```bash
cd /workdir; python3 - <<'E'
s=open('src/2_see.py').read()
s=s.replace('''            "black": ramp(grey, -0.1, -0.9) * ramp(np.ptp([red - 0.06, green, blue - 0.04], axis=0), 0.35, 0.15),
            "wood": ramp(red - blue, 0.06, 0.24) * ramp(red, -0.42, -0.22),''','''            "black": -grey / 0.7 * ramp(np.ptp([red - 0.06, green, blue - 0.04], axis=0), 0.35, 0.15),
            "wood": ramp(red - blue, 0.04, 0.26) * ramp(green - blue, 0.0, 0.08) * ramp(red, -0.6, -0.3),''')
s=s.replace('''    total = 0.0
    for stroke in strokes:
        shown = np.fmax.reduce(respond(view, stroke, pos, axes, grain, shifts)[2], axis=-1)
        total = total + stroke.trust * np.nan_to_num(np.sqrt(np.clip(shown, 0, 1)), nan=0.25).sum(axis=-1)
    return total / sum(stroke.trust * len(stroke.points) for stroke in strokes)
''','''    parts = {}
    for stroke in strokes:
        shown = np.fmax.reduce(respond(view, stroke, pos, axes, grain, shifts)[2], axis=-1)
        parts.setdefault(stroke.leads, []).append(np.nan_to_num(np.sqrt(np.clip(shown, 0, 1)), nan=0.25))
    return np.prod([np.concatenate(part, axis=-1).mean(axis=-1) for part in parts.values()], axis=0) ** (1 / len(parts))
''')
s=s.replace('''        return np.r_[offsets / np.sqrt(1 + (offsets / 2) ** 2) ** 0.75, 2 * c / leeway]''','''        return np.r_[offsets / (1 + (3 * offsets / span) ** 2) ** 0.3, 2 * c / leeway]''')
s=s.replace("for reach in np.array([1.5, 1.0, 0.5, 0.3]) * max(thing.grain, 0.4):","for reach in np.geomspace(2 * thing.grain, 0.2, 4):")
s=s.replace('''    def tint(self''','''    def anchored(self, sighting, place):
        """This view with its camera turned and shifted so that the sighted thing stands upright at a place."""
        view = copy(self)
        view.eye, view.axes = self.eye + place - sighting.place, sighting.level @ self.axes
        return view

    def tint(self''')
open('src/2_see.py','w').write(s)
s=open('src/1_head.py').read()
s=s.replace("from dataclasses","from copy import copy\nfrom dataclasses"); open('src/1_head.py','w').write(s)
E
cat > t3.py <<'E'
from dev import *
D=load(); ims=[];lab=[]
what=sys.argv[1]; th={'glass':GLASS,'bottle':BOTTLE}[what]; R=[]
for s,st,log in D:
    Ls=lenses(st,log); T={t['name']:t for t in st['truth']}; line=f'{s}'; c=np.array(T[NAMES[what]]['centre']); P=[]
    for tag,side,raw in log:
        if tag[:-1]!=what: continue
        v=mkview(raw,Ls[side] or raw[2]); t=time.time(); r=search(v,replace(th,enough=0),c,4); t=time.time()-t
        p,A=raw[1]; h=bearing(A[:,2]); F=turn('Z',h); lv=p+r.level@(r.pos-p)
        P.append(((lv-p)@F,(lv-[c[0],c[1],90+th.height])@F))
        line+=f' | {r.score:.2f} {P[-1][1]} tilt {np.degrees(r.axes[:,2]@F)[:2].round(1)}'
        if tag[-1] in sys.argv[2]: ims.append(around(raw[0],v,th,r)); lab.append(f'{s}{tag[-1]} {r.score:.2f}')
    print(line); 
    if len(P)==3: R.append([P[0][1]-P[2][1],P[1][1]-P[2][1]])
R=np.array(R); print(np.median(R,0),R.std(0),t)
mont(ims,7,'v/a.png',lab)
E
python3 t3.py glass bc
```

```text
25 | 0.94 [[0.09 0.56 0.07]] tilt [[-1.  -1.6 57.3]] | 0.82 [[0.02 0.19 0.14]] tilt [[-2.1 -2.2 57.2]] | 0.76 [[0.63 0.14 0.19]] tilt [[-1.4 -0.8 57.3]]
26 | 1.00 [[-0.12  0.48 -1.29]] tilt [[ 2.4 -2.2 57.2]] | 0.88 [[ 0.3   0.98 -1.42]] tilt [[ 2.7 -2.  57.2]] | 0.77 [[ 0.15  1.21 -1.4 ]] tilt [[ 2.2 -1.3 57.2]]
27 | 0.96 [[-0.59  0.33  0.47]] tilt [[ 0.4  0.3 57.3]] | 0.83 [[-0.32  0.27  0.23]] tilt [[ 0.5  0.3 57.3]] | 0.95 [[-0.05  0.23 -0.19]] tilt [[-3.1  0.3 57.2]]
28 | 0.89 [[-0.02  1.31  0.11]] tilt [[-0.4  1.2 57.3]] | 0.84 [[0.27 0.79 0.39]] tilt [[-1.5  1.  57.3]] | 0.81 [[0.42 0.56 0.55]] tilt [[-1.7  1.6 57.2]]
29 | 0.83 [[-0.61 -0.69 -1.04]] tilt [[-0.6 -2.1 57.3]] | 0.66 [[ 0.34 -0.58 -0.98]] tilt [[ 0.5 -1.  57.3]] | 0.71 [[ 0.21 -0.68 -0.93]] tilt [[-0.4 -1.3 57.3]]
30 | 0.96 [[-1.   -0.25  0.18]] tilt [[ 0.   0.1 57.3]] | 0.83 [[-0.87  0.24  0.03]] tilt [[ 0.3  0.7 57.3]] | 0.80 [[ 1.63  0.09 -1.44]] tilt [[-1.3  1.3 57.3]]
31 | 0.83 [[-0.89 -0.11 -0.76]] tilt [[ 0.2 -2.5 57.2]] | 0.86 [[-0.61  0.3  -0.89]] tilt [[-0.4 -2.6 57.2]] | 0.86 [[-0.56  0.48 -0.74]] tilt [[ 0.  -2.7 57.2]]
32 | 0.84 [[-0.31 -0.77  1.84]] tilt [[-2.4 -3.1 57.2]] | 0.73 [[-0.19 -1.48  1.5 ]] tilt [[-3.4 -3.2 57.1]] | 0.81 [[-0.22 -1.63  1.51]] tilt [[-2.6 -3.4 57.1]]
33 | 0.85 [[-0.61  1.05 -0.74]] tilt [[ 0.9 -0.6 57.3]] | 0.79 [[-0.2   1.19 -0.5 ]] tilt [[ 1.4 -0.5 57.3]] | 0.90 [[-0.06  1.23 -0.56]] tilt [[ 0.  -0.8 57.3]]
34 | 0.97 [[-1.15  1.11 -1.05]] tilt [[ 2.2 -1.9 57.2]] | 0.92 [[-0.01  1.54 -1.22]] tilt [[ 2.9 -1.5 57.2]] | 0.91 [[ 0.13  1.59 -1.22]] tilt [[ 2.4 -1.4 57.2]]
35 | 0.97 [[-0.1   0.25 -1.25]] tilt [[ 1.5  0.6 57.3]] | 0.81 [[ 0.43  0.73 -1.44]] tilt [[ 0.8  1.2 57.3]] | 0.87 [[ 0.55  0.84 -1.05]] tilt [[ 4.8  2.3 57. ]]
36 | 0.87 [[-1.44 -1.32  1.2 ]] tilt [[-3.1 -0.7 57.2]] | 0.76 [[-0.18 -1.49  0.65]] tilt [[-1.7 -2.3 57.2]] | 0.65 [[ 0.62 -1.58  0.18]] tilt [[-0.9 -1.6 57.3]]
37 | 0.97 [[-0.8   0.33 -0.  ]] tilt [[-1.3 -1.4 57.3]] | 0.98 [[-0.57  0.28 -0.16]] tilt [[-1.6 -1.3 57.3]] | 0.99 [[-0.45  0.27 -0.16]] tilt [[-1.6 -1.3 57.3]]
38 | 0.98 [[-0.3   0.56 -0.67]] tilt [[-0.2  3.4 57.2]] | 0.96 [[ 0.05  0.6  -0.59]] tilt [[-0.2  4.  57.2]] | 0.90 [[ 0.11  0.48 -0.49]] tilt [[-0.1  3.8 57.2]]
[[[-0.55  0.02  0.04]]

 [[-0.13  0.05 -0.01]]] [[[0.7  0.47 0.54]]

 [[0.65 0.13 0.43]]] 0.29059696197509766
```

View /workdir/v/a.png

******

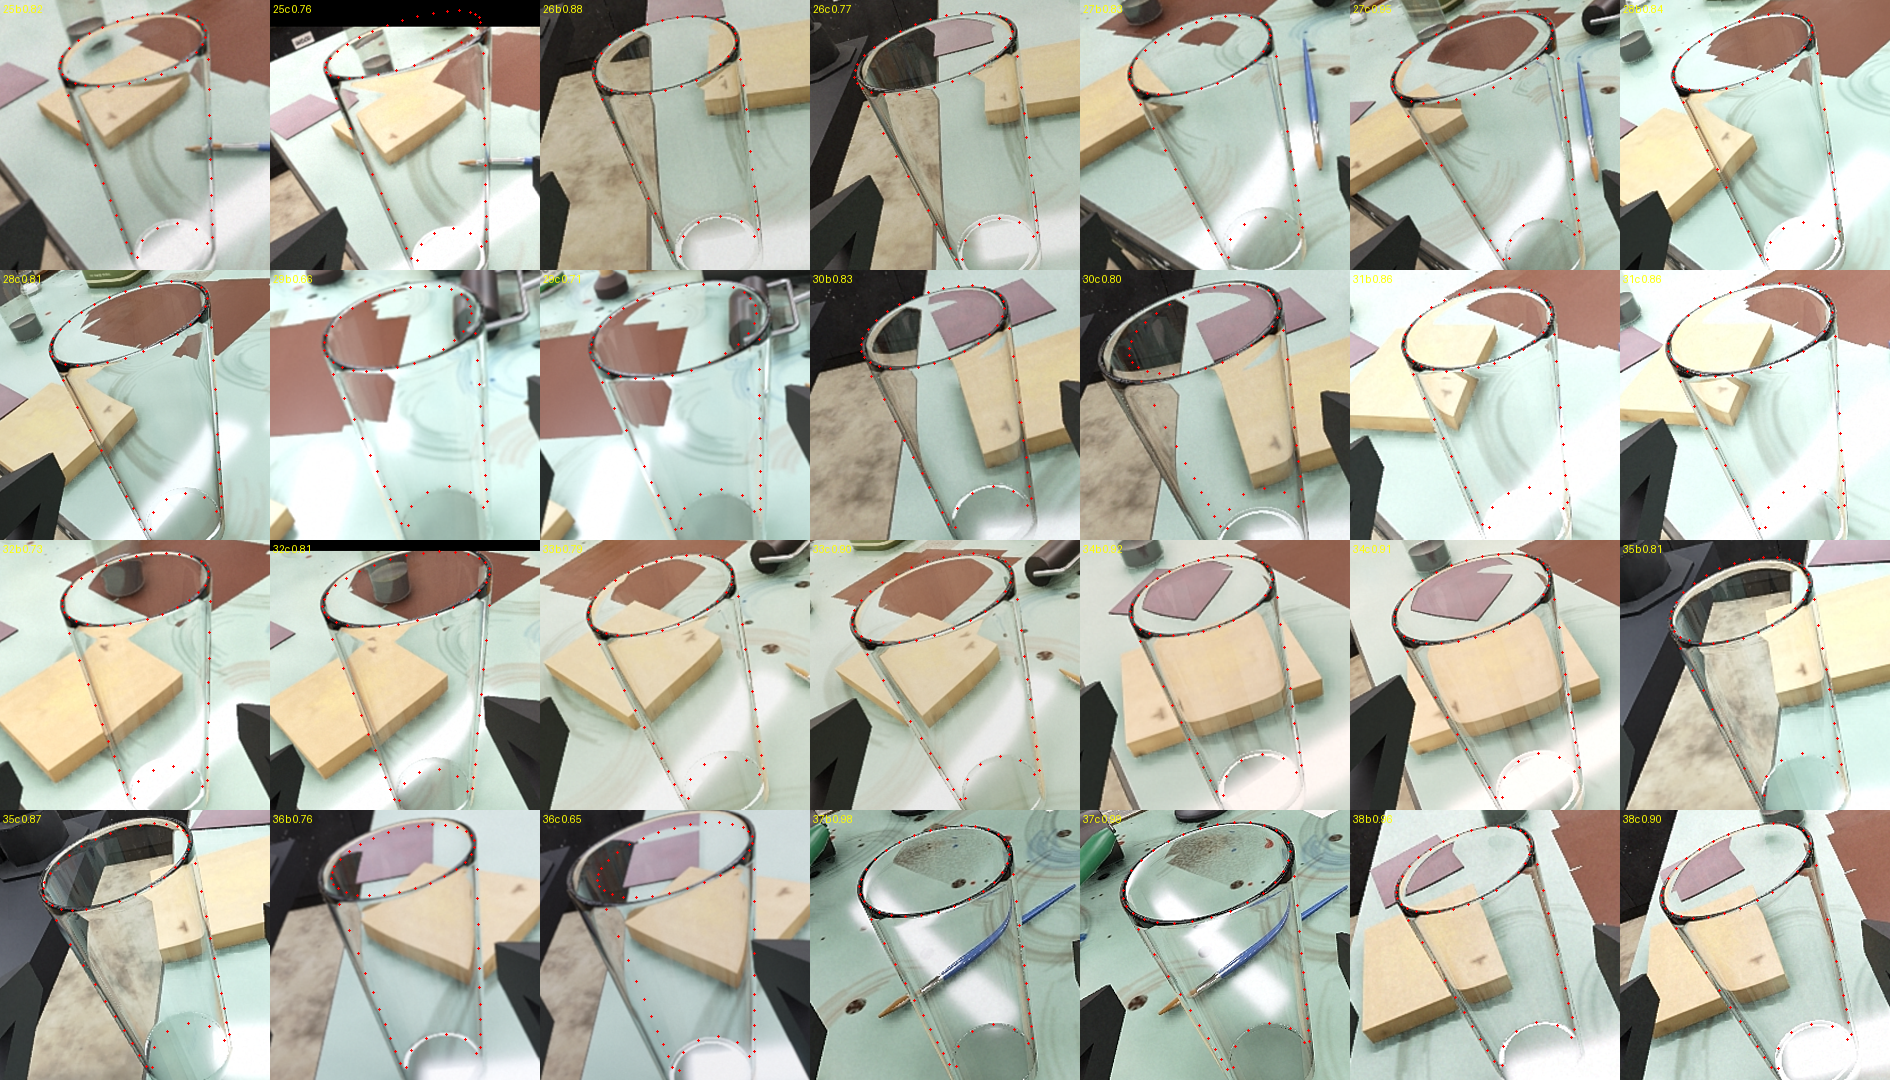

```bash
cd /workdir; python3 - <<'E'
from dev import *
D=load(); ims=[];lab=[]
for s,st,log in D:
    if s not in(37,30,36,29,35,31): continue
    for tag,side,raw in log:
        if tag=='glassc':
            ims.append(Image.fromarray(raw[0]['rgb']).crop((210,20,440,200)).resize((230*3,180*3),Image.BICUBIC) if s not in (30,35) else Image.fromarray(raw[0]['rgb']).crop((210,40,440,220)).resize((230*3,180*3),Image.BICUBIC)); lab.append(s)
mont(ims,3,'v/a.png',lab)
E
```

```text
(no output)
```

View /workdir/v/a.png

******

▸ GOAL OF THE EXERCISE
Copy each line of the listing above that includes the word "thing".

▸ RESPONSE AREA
s=s.replace("for reach in np.array([1.5, 1.0, 0.5, 0.3]) * max(thing.grain, 0.4):","for reach in np.geomspace(2 * thing.grain, 0.2, 4):")
        """This view with its camera turned and shifted so that the sighted thing stands upright at a place."""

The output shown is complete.